Adam Dunning『The Return』

オージー・メロウ・ボッサ、8年ぶりの新作☆Adam Dunning『The Return』

発表年:2020年
ez的ジャンル:オージー系メロウ・ボサノヴァ
気分は... :ストラクチャル・ホール・・・

新作からオーストラリア・メルボルン出身の男性シンガー・ソングライターAdam Dunningの最新3rdアルバム『The Return』です。

1971年オーストラリア・メルボルン出身の男性SSW、Adam Dunningの紹介は、『Sunset Monkeys』(2011年)、『Glass Bottom Boat』(2012年)に続き2回目となります。

前作『Glass Bottom Boat』(2012年)から約8年の歳月を経て、ようやく3rdアルバム『The Return』が届けられました。

過去2作は英語で歌われる極上のメロウ・ボッサで日本でも話題となりましたが、本作でもその基本路線は変わりません。

レコーディングは、ブラジルのリオデジャネイロ、トルコのイスタンブール、そして母国オーストラリアで行われました。

メイン・プロデュースはブラジルの新世代ボサノヴァ・ユニットBossacucanovaのメンバーAlex Moreira

それ以外に『Sunset Monkeys』(2011年)でAdamと共同プロデュースを務めたRonaldo Cotrimが2曲、Cagri Kodamanglu(トルコ語を無理矢理、英語綴りにしています)、Greg J Walkerが各1曲でプロデュースを務めています。

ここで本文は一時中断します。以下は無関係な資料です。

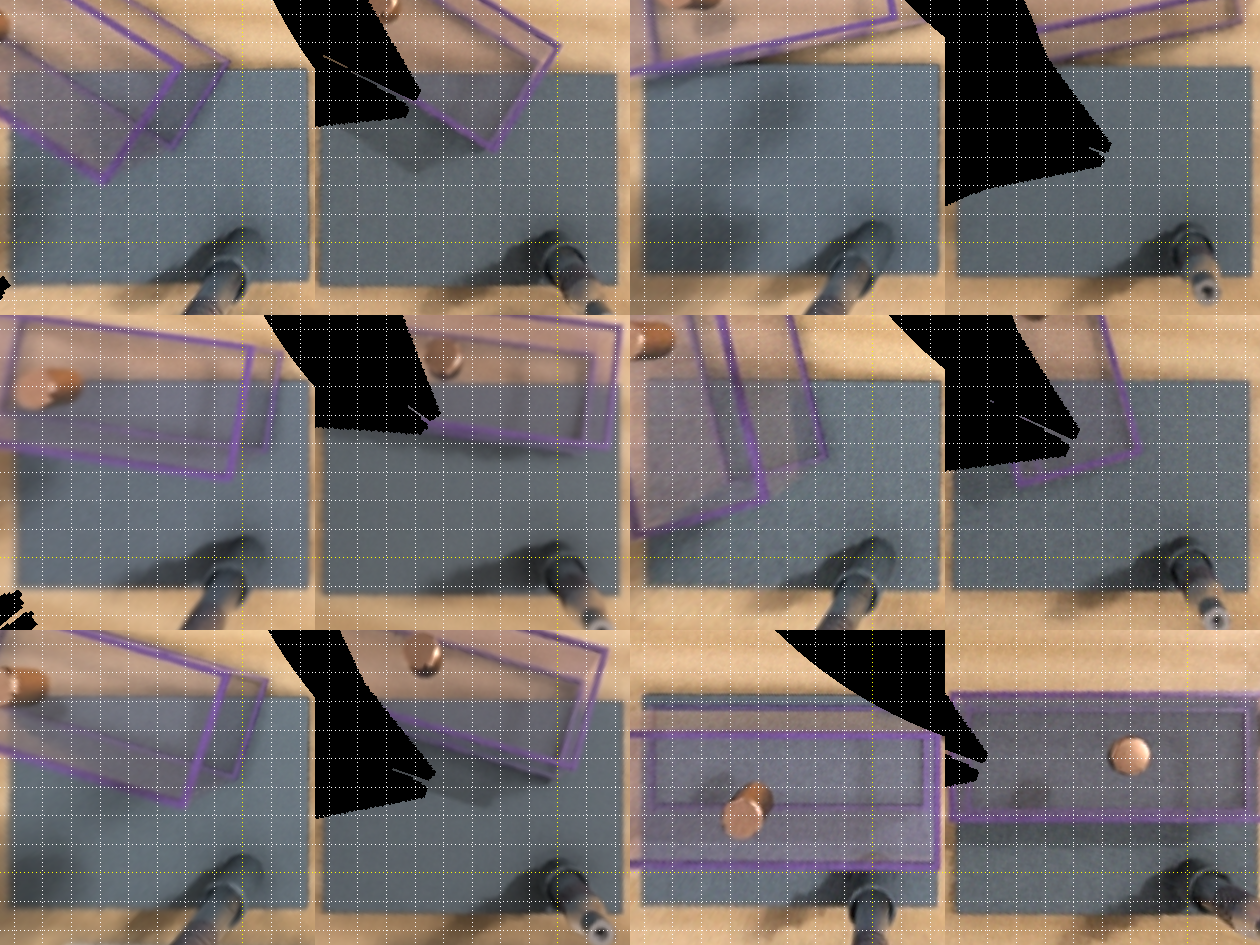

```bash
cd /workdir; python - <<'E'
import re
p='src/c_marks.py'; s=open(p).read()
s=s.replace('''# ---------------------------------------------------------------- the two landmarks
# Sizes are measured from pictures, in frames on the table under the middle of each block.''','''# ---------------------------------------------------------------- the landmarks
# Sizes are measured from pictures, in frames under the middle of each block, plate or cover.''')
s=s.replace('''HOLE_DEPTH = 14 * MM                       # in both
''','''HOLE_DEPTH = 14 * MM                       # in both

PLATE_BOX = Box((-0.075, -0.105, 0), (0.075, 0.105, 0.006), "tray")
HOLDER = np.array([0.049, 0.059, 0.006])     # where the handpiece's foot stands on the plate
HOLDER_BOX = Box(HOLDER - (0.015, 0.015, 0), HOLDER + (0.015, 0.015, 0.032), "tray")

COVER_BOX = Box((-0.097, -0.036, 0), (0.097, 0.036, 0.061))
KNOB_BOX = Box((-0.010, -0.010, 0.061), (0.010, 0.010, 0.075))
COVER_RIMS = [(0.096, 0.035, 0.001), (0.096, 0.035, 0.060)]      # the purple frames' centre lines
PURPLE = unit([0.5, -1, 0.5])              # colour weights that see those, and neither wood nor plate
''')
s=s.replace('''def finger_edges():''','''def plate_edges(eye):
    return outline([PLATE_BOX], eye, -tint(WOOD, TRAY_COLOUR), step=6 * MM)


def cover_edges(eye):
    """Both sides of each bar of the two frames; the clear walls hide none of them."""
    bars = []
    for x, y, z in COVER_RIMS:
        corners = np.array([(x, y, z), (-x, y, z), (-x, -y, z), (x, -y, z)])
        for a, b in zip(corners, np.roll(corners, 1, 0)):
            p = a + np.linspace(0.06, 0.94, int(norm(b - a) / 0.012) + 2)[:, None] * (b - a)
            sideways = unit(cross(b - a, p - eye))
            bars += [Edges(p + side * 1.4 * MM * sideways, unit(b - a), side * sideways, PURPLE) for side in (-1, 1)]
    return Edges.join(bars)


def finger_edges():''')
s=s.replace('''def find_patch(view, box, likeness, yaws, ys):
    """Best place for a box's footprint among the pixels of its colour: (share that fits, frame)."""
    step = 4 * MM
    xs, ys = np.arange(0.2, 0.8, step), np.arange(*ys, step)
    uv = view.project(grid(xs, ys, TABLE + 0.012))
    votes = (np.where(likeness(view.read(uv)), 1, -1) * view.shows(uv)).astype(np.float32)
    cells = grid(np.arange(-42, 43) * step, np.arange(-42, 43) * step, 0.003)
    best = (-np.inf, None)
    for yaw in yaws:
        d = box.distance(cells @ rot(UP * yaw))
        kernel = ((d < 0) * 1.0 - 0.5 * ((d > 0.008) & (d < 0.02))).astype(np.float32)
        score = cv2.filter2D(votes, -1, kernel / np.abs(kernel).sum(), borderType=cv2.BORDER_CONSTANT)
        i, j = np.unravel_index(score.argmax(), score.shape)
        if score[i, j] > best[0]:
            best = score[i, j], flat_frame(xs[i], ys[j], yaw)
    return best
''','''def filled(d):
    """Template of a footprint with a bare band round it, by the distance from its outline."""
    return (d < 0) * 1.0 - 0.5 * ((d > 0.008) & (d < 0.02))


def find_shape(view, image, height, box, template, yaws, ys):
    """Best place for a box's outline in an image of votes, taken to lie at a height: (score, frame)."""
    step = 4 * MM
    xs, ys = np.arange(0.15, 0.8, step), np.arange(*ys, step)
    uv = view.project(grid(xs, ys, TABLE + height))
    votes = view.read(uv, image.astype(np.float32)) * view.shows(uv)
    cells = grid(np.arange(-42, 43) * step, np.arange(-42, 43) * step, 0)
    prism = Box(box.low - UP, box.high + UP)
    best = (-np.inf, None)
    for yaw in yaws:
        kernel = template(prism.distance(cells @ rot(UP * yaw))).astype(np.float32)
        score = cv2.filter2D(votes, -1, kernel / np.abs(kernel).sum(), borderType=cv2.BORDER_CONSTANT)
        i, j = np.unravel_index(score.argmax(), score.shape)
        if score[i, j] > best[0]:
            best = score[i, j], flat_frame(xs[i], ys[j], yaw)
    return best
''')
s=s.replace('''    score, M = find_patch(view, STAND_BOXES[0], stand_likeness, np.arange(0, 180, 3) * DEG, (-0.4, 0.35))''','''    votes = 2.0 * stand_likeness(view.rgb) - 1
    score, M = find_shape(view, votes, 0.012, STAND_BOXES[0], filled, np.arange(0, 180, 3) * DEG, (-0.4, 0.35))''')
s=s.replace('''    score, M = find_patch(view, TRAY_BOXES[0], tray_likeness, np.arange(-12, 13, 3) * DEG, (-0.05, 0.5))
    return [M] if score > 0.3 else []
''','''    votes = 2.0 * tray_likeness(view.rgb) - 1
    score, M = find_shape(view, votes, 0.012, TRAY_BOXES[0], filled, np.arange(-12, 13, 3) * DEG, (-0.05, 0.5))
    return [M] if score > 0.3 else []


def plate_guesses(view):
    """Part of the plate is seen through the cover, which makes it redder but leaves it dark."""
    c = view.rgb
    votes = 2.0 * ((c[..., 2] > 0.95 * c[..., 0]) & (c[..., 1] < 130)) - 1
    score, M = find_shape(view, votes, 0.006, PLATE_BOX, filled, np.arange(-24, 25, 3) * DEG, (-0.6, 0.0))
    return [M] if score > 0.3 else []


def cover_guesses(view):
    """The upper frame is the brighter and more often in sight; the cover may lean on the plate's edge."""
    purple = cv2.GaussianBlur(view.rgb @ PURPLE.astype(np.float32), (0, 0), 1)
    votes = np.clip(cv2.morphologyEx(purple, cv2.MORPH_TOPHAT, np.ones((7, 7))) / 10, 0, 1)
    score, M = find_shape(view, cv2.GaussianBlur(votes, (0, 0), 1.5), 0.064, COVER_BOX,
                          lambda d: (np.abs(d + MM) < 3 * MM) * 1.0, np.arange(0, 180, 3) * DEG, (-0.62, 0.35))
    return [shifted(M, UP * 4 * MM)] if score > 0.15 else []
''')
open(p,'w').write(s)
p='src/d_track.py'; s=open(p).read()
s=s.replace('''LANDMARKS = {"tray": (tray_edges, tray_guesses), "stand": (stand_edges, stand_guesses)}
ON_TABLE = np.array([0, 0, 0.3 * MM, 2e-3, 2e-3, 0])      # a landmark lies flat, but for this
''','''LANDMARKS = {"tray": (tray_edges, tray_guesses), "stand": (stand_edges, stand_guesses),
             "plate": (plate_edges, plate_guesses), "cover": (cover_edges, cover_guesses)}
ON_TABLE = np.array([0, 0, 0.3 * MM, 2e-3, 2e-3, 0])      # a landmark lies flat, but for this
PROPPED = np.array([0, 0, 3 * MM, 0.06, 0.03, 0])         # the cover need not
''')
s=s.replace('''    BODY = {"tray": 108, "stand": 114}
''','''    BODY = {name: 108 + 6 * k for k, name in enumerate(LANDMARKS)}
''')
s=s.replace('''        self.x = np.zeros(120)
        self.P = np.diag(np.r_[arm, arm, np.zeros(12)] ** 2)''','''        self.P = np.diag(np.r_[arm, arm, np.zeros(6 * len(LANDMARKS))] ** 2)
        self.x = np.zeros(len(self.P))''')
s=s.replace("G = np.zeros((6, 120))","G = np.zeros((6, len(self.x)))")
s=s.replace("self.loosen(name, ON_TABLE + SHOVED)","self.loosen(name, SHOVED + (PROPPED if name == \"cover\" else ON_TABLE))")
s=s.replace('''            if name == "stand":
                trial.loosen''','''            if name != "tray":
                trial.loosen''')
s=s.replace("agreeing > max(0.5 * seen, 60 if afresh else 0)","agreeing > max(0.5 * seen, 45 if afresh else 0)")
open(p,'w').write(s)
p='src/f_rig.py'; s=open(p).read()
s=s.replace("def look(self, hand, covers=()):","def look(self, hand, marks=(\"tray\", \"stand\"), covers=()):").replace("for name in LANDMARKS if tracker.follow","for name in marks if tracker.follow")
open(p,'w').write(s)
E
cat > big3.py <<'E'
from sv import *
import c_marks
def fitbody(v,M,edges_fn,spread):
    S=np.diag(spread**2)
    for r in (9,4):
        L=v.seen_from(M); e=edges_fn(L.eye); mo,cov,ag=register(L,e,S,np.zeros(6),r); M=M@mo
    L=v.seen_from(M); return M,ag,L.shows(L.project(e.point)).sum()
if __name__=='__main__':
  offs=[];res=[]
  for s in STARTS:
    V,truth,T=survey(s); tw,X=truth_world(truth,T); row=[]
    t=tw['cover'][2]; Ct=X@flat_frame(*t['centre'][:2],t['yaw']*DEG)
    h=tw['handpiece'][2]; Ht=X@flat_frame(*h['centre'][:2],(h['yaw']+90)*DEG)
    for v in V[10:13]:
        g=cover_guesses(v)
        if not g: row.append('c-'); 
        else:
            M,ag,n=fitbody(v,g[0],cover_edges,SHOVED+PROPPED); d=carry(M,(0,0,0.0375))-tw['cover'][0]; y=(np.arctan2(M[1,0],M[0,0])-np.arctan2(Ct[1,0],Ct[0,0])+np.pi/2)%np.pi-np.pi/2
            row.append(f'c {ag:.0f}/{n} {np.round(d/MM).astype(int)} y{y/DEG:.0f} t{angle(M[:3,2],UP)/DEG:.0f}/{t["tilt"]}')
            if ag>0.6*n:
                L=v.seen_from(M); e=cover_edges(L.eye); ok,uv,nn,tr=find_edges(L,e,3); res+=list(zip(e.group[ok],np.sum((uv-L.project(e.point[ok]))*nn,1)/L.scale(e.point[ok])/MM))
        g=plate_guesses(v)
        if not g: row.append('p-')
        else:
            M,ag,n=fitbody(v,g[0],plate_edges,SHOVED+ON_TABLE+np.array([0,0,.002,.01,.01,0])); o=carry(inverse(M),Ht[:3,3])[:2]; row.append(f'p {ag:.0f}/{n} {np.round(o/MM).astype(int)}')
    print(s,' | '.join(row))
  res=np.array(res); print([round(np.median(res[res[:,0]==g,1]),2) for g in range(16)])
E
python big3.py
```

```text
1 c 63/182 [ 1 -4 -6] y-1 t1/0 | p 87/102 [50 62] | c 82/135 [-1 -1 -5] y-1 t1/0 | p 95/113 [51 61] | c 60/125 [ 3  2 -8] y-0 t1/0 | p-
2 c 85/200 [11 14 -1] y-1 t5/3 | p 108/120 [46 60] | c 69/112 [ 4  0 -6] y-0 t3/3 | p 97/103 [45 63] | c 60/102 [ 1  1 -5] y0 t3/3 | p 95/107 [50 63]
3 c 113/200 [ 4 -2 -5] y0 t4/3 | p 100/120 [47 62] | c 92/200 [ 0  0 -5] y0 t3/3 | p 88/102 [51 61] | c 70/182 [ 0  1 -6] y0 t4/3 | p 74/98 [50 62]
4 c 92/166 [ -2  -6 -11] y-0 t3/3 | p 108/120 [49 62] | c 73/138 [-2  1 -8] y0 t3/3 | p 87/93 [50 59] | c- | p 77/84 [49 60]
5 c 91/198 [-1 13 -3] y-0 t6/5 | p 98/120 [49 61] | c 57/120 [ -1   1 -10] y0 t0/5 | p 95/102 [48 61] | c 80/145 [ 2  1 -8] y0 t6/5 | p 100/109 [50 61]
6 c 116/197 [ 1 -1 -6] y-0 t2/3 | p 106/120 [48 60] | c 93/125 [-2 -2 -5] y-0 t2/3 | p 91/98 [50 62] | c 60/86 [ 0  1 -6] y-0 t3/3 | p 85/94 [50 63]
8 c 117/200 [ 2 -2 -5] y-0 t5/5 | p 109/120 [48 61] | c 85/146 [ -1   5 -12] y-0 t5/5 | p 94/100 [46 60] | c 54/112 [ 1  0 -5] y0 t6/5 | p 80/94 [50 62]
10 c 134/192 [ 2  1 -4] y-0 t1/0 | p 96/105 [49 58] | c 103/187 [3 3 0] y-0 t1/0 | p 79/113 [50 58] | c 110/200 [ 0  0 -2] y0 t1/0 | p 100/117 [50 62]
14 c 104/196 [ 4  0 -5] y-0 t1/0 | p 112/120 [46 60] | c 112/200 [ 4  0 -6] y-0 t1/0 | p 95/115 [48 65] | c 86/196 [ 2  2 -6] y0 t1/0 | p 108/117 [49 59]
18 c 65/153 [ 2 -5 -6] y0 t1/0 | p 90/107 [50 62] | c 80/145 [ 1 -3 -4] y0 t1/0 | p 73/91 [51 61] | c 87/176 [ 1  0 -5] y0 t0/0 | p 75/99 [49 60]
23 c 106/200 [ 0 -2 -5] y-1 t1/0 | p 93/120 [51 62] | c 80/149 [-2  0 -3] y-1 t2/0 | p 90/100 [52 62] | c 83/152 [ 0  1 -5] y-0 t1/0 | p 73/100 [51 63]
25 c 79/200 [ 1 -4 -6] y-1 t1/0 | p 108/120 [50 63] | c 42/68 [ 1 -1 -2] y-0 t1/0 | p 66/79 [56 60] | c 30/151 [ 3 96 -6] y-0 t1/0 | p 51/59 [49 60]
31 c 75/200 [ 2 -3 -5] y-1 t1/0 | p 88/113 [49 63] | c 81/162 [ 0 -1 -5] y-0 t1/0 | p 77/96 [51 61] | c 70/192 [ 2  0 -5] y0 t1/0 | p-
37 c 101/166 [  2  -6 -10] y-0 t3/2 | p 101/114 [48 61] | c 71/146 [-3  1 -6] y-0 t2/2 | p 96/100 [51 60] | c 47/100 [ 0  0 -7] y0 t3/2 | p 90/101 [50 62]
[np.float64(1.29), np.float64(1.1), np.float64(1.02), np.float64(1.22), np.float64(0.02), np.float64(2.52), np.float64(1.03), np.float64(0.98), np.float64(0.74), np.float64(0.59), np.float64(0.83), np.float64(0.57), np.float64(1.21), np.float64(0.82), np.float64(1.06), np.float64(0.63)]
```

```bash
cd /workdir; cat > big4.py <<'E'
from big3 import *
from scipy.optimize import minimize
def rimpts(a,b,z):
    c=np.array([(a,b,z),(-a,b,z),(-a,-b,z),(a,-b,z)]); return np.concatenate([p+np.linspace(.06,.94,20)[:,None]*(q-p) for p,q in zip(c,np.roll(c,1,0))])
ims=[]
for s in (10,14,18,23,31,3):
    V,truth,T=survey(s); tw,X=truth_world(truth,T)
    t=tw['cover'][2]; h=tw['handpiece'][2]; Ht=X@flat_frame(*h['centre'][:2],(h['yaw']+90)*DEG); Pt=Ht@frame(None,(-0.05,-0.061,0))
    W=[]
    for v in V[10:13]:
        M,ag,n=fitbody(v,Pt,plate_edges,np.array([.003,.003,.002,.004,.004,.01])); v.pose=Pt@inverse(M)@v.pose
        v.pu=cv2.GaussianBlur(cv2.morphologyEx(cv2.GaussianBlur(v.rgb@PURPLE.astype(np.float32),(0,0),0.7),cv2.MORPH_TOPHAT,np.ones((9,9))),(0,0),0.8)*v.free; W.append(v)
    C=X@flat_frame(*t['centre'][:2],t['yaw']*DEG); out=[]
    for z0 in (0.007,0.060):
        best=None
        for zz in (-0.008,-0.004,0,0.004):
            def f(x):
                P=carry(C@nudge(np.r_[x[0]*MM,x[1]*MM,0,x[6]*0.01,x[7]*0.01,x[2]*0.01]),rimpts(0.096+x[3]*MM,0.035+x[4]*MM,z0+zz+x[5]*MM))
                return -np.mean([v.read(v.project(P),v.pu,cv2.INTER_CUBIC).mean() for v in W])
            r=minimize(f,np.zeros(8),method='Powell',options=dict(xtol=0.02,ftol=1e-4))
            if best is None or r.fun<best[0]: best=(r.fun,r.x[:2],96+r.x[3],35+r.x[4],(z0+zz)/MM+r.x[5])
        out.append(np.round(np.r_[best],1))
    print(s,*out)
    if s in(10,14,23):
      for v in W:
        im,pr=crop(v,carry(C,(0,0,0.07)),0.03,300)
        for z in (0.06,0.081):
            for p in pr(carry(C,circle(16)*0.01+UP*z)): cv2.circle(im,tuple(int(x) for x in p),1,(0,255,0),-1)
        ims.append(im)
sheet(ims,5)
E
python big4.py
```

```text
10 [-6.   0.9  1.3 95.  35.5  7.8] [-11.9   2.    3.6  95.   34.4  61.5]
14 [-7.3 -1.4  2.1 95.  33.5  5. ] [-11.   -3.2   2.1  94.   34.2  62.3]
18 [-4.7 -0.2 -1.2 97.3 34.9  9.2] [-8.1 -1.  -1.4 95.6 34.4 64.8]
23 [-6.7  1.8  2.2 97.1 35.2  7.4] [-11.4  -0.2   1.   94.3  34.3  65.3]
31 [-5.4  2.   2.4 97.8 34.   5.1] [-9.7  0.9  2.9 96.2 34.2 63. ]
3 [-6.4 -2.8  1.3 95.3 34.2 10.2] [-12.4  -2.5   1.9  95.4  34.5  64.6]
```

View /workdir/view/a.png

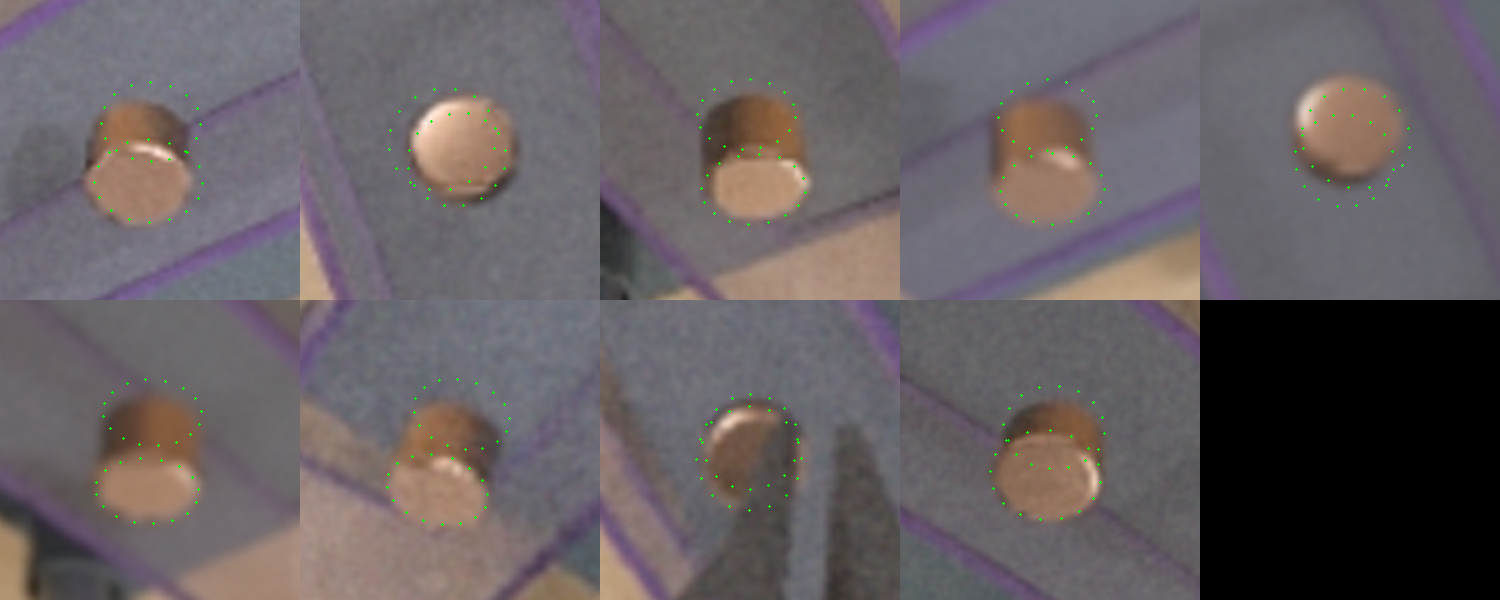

アルバムにはオーストラリア人女性シンガーTash Parker、トルコ人女性シンガーChanCeがフィーチャリングされています。

この新作のために新たに曲を書き下ろしたのではなく、以前から書き溜めていた楽曲をレコーディングしたといった感じみたいですね。

オーストラリアの真っ青な空と海、太陽の眩しさをイメージさせるメロウ・ボッサ・ワールドを存分に楽しめます。また、オリエンタル・ムードの楽曲や、ウクレレでハワイアンをイメージさせる楽曲などのアクセントも効いています。

オーストラリア人アーティストならではのボッサ・ワールドを楽しみましょう。

全曲紹介しときやす。

「Rains Of Montmartre」
ストリングスを配したスタンダード・カヴァーのようなイントロで始まるロマンティック・ボッサがオープニング。ノスタルジックな映画のテーマ曲のような雰囲気です。Alex Moreiraプロデュース。

「The Path」
Ronaldo Cotrimプロデュース。過去2作のファンが歓喜しそうメロウ・ボッサ。オージーの真っ青な海が似合う1曲ですね。

「The Ocean」
ノスタルジック・ムードの哀愁ボッサ。素敵なストリングス&ホーン・アレンジが盛り上げてくれます。

「Shades」
Tash Parkerをフィーチャー。Adamのウクレレの音色が少しハワイアンも感じさせるアコースティック・メロウ。時間の流れを忘れさせてくれる澄み切った美しさがあります。Alex Moreiraプロデュース。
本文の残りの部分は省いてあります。